We are in the process of looking at the Gospel of Luke on Sunday mornings. Luke also famously wrote the book of Acts, that I intend to get to in due course. One of the first things we read in that book is what all of the stuff Luke is telling us in his gospel is leading up to. Right before the ascension, Jesus says that the disciples will receive “power when the Holy Spirit comes on” them and that they “will be [his] witnesses in Jerusalem, and in all Judea and Samaria, and to the ends of the earth.”
It has been pointed out many times that this declaration is exactly how the book of Acts unfolds, but I want to highlight another aspect of this statement. The Global Methodist Church states, among other things, that “the local church is a strategic base from which Christians move out to the structures of society, providing the most significant arena through which disciple-making occurs.” It elsewhere comments that “the purpose of all Global Methodist Church organizations is to strengthen and support the work of the local church.”
All of that is true and good and we should always be reminded that the plan of God for the salvation of the world is that all of this happens and and through the church. If local churches aren’t doing it or supporting it, it isn’t happening. There is a danger, though, that local churches will get so focused on their specific context that the call of Jesus is to transform the world and be witnesses “to the ends of the earth.”
Those two things are not contradictory. The only way to be a witness at the ends of the earth is to go to the ends of the earth. The only way the church, as a whole, can be faithful to the Great Commission is to go into all the world. It is to take what is local here, and turn it into something that is still local, but over there. Not everyone is called to be a missionary in the traditional sense but the only way to be what God has called us to be is to be the church here and, at least occasionally, to find ways to be the church there as well.

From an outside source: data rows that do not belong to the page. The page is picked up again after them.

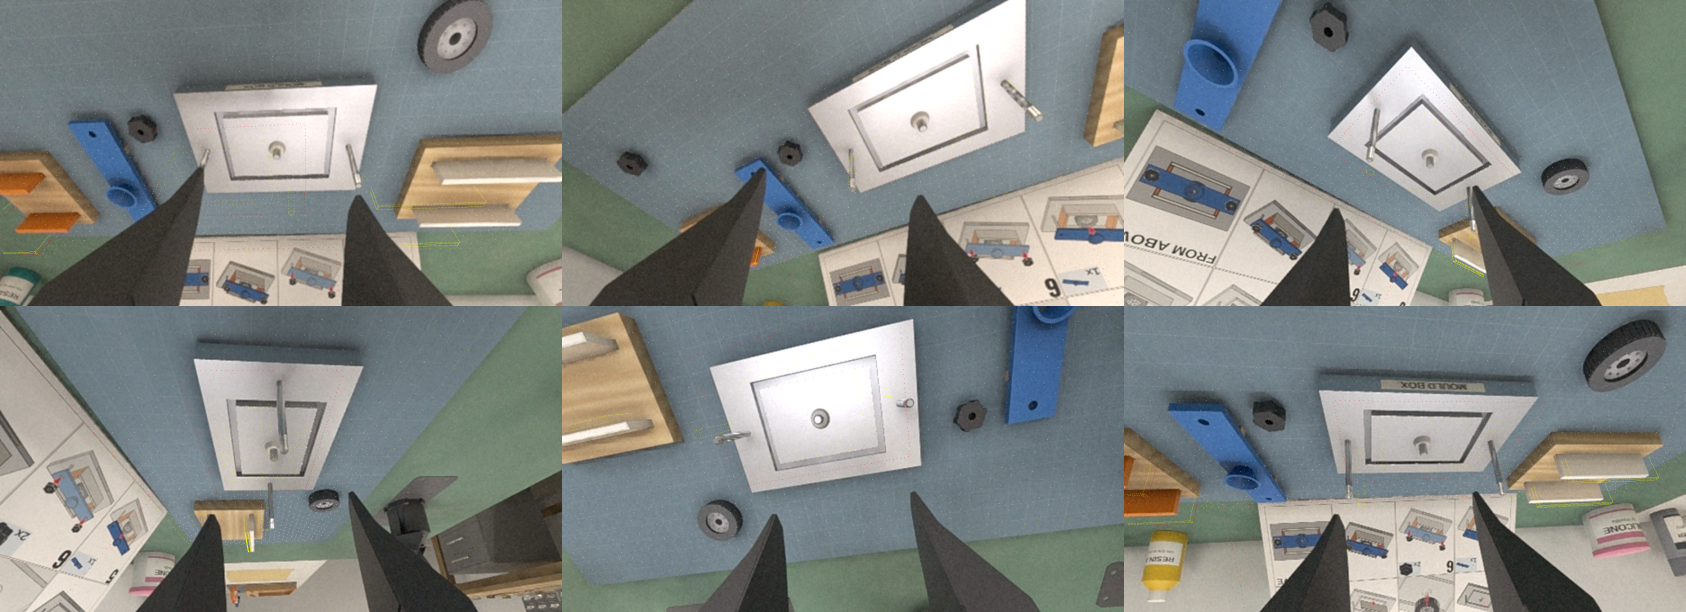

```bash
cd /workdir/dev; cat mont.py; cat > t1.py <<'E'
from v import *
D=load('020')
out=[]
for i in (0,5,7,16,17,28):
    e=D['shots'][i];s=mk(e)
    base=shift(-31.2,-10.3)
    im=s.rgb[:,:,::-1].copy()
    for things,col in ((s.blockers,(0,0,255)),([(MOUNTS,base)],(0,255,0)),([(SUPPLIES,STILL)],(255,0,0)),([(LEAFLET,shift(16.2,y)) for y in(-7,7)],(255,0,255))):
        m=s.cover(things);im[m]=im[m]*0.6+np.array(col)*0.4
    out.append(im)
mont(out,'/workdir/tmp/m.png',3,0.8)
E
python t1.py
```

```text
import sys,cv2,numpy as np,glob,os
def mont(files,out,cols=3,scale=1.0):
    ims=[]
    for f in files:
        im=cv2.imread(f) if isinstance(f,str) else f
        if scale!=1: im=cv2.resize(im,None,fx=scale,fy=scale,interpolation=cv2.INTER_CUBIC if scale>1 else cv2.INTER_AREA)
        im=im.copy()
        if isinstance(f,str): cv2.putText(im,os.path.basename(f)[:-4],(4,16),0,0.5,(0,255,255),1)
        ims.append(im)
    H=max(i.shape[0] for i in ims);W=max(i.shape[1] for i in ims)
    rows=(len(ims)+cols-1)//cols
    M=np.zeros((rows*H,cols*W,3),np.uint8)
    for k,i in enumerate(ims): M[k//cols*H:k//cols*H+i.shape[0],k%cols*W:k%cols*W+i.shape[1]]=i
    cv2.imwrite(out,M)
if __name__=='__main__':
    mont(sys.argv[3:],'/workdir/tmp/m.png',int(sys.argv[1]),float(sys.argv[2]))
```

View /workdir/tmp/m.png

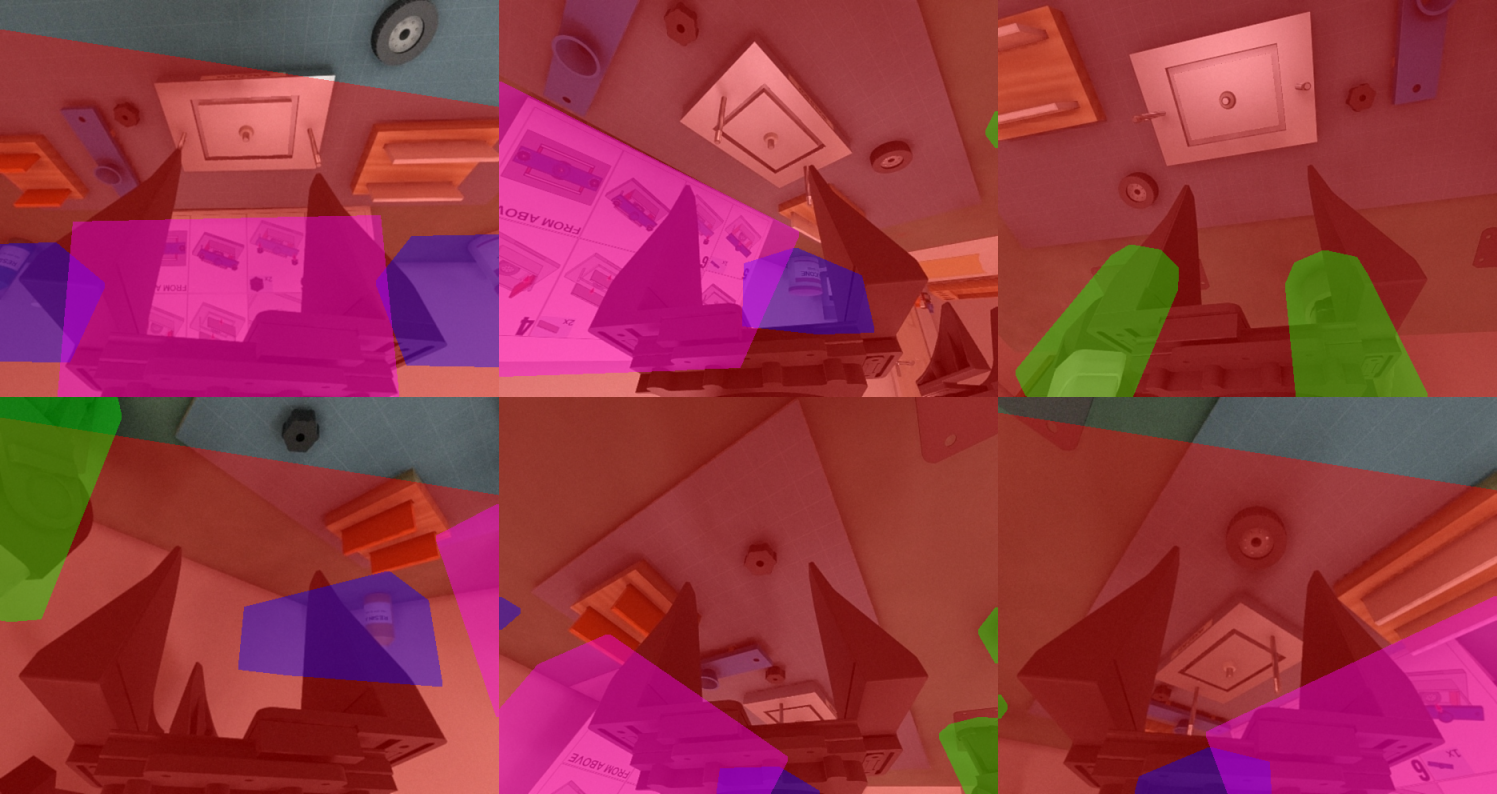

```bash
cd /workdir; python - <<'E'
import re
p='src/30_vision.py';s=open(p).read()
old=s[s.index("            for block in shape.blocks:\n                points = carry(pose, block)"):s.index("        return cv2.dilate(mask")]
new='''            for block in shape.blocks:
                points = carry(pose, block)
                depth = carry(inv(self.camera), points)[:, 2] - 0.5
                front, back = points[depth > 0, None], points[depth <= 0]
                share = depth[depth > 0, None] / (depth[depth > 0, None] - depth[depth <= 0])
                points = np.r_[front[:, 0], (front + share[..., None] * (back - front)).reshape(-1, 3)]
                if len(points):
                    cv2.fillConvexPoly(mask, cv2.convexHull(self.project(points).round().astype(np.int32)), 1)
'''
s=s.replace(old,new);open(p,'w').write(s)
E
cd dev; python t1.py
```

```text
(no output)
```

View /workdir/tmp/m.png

We can sometimes lose sight of that when parachurch organizations and denominational leadership seem to so completely embody the outward drive of the church. We can easily slip into the idea that we don’t have to have a regional, national, or international focus because someone else is always there to do it. The thing is, those other people came from somewhere. They were local somewhere. The only leaders the church has are those whom God, through the church, has raised up. There is no secret factory where God manufactures worldwide leaders. There are a bunch of little factories who do that, and it is the local church.
I appreciate that small towns in America sometimes resent it when their people become leaders on a wider stage because that means that they aren’t home, either at all or at least not as much, but what is the alternative? If places like ours don’t raise up leaders to go and bless the world, those leaders, if they ever arise, are going to come from somewhere else. God wants to use people in our area to transform the world as well as our community. Are we listening to hear God’s call, whatever it might be to?